Brown fat cells and muscle cells both seem to be derived from the same stem cells in the embryo. Both have the same marker on their surface (Myf5, myogenic factor), which white fat cells don't have.[2]
Brown fat cells and muscle cells both come from the middle embryo layer. The three layers of the embryo during the gastrulation stage are the outer ectoderm, the middle mesoderm, and the inner endoderm. The mesoderm is the source of myocytes (muscle cells), adipocytes, and chondrocytes (cartilage cells). The adipocytes give rise to white fat cells and brown fat cells.
Researchers found that both muscle and brown fat cells expressed the same muscle factor Myf5, while white fat cells did not. This suggested that muscle cells and fat cells were both derived from the same stem cell.

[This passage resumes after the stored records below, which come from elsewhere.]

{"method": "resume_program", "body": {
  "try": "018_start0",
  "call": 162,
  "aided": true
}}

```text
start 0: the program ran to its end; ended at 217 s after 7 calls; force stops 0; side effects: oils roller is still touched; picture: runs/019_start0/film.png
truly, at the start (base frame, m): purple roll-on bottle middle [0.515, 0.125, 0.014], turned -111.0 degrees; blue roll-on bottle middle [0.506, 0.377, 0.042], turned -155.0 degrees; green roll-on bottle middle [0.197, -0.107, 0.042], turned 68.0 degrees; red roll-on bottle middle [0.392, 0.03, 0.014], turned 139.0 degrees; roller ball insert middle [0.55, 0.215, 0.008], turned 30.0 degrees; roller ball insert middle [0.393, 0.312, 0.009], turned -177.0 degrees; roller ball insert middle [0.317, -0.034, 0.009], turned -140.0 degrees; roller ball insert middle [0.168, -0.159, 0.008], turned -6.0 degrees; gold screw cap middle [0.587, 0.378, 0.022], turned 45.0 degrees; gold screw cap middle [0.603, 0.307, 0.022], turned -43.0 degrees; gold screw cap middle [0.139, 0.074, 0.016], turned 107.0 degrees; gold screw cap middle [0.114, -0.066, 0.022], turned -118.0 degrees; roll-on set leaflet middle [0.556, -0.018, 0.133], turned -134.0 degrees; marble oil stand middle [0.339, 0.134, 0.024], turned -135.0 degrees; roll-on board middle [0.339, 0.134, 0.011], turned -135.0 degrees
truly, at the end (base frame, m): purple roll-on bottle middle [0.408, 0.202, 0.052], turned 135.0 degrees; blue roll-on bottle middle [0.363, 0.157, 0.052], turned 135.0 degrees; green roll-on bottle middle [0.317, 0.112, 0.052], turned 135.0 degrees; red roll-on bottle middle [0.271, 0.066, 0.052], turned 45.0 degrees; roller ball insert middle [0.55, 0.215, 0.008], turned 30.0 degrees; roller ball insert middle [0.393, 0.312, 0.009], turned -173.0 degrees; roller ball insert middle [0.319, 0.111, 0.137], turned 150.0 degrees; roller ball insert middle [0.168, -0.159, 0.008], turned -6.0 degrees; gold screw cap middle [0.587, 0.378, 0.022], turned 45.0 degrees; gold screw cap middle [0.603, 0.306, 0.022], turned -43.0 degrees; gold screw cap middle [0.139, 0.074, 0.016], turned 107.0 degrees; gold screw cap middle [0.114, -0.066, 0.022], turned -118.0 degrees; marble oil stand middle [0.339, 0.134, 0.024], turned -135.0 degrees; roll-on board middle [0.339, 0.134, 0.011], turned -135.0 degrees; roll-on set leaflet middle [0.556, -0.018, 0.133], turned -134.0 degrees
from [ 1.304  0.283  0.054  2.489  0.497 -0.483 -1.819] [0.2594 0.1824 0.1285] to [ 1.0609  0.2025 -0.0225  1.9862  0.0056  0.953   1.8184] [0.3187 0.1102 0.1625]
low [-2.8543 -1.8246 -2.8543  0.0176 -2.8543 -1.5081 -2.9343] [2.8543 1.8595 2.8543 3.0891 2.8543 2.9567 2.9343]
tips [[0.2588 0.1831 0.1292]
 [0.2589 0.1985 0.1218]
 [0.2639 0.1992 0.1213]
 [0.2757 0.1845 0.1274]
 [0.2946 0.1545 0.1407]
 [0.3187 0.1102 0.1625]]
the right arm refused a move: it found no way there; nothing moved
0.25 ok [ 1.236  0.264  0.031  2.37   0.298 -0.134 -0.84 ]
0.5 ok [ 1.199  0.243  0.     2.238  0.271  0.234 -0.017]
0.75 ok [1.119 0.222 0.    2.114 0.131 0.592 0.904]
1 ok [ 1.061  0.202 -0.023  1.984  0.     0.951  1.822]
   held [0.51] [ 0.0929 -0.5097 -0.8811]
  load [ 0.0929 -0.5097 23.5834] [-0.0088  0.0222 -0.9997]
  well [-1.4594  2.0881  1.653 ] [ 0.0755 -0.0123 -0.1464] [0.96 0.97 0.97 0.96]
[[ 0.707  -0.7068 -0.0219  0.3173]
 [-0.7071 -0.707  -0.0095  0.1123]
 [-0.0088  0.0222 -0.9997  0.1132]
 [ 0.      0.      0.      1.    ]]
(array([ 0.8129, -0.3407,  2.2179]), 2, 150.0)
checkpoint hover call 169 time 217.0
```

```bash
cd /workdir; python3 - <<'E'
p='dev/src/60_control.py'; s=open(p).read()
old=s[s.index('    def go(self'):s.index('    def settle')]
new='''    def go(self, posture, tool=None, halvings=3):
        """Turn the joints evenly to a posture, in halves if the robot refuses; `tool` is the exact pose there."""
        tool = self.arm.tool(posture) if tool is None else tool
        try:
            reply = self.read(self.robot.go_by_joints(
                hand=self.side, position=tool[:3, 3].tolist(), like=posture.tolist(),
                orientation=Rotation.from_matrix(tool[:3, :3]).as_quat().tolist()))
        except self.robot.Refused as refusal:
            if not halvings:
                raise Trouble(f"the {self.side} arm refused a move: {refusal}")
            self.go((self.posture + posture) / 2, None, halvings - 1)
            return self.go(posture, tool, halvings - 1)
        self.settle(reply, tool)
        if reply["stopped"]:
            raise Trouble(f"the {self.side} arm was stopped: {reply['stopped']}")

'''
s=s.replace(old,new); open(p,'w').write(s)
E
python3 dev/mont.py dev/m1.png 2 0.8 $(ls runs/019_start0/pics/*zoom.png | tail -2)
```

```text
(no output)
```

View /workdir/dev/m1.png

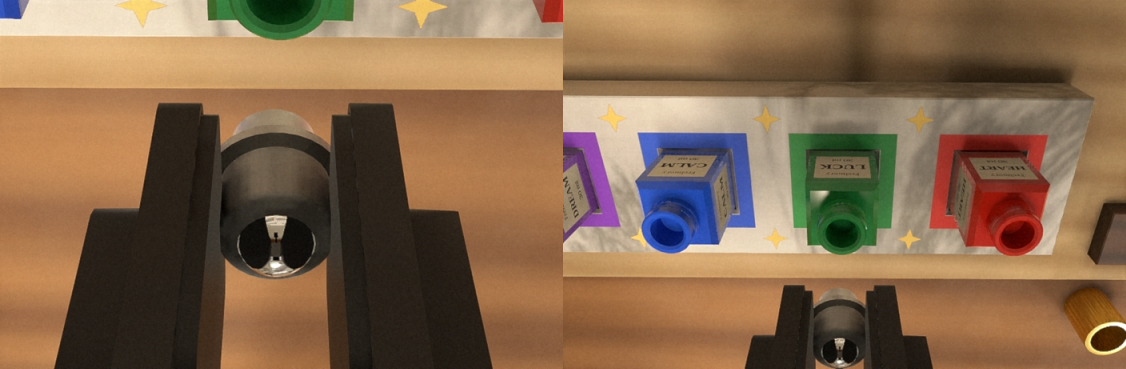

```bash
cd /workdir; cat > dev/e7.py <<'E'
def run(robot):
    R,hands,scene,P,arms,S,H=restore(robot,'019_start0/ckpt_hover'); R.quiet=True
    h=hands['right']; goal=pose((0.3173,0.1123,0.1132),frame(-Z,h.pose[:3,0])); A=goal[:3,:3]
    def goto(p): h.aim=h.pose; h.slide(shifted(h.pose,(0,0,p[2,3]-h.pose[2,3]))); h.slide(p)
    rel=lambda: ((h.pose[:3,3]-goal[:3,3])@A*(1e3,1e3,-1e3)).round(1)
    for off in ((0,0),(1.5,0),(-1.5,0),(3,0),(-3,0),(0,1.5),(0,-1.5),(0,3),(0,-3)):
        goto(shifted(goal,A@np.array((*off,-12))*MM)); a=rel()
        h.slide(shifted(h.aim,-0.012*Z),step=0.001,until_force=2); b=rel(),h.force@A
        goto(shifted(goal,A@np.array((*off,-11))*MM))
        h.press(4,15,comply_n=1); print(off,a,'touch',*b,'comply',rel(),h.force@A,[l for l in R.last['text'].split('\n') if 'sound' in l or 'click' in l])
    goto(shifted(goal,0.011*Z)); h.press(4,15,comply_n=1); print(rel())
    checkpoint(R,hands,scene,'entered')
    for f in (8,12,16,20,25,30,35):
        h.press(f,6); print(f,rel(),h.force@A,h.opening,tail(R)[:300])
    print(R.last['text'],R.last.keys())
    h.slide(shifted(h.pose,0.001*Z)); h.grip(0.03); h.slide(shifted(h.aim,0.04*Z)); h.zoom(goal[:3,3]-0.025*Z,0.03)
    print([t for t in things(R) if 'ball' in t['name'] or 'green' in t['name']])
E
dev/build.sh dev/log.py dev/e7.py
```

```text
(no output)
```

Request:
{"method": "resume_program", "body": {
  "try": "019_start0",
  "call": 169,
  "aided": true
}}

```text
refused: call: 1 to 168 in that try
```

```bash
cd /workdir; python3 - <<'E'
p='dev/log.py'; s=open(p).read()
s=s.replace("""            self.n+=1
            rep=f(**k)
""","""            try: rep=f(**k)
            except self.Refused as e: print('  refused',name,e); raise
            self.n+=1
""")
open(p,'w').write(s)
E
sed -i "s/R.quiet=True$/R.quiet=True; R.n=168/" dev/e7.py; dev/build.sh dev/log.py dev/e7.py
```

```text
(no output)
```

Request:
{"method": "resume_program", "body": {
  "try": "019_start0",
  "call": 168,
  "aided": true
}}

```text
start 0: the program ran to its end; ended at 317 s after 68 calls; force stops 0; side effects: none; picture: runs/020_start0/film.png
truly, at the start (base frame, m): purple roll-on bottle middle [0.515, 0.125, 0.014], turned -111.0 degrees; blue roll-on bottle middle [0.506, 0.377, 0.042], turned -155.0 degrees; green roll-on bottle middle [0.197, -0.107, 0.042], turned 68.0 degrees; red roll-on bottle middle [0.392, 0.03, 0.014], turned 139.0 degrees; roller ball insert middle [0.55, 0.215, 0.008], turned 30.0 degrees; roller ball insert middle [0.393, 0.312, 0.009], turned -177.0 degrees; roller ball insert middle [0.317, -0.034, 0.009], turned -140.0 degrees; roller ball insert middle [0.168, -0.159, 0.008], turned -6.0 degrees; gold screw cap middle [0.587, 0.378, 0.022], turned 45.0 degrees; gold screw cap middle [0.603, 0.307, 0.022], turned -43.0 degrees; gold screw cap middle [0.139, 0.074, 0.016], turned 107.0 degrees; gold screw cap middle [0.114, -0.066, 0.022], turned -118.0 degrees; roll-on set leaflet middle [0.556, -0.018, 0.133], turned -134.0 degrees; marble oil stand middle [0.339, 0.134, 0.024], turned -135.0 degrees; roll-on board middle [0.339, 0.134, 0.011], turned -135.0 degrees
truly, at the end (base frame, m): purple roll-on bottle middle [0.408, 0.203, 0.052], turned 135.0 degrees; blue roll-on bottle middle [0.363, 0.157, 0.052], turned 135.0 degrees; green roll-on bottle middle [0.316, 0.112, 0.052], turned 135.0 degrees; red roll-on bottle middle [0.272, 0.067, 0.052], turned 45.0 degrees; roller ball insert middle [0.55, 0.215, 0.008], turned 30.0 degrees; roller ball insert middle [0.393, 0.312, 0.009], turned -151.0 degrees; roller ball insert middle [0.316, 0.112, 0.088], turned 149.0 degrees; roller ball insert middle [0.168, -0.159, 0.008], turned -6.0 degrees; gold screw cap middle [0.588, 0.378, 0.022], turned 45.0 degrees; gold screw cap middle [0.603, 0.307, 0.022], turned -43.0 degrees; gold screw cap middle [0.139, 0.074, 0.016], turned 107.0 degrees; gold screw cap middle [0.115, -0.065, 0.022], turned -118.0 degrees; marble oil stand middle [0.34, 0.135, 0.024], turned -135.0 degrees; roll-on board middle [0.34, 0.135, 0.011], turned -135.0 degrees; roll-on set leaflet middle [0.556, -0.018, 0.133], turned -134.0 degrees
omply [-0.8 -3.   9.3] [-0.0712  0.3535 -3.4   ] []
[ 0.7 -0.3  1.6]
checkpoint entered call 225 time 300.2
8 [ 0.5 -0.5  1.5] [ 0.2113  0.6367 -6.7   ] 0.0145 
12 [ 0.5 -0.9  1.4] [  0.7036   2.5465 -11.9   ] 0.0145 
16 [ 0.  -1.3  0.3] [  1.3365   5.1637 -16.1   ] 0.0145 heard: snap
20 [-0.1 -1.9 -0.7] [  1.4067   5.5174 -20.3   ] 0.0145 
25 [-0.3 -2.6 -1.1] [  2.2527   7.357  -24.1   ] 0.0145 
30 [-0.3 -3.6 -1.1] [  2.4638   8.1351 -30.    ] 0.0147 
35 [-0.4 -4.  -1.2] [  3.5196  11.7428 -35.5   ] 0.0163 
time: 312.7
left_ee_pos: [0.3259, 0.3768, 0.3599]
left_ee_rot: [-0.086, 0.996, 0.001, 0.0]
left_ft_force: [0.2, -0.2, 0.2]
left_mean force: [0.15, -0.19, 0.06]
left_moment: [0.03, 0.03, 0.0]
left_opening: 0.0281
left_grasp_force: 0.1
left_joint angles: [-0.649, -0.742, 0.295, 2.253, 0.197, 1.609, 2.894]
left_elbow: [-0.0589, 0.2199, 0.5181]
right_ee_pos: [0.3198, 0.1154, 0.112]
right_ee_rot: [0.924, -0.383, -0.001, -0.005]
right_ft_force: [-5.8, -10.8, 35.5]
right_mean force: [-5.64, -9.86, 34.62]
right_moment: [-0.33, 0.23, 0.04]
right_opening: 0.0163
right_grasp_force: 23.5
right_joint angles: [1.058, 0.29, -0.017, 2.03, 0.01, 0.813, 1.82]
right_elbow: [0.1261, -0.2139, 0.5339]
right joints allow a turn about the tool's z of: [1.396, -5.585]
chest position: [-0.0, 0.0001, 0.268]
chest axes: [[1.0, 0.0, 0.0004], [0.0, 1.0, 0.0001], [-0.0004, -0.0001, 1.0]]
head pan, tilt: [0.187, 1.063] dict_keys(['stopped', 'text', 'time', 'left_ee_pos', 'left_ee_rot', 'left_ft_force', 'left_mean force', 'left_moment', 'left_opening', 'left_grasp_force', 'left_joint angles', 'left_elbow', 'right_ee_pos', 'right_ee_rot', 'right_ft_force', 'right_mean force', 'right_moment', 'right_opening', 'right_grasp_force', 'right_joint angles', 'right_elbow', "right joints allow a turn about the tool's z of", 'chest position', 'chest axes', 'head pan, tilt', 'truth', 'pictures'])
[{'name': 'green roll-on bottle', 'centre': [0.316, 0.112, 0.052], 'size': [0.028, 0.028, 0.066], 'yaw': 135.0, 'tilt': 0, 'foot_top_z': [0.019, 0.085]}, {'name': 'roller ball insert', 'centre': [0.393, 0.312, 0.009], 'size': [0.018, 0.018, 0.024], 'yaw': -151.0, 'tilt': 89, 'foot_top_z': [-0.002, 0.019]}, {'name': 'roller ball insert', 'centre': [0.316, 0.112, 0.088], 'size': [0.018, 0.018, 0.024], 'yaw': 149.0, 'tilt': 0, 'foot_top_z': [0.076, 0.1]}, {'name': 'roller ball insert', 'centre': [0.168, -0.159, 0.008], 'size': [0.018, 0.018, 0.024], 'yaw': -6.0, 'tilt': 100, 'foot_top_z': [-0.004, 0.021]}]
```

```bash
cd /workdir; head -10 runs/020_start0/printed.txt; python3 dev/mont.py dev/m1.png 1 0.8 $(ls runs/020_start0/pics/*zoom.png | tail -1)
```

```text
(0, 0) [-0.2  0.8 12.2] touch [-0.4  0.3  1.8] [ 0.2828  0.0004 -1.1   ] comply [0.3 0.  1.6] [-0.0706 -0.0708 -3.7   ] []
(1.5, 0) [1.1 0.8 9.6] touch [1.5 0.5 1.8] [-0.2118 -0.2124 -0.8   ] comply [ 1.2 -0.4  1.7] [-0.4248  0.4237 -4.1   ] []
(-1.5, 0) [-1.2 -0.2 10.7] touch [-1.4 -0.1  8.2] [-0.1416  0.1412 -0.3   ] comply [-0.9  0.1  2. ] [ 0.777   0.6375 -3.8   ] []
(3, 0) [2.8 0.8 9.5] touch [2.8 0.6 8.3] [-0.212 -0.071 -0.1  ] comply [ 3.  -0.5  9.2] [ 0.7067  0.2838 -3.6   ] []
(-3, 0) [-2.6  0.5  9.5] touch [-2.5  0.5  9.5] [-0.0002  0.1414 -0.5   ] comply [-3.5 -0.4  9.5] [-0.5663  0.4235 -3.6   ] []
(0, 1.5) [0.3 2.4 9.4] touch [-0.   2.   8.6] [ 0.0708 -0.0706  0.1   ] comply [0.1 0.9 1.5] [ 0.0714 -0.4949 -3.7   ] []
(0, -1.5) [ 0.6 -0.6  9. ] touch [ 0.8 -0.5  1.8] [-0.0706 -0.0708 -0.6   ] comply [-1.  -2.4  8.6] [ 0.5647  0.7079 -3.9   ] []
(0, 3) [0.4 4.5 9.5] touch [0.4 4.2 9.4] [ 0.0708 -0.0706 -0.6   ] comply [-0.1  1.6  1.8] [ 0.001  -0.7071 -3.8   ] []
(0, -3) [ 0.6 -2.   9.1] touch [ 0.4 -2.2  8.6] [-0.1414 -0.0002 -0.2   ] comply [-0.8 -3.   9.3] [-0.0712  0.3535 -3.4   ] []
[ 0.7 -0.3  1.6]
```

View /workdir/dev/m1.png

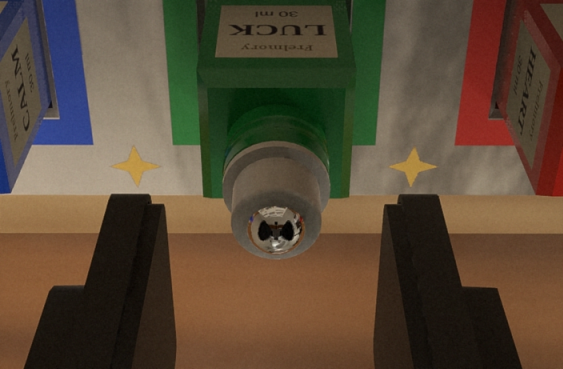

Furthermore, muscle cells that were cultured with the transcription factor PRDM16 were converted into brown fat cells, and brown fat cells without PRDM16 were converted into muscle cells.[2]
However, there may be two types of brown fat cells -- with and without Myf5. The other type, without Myf5, may share the same origin as white fat cells. They both seem to be derived from pericytes, the cells which surround the blood vessels that run through white fat tissue.[2]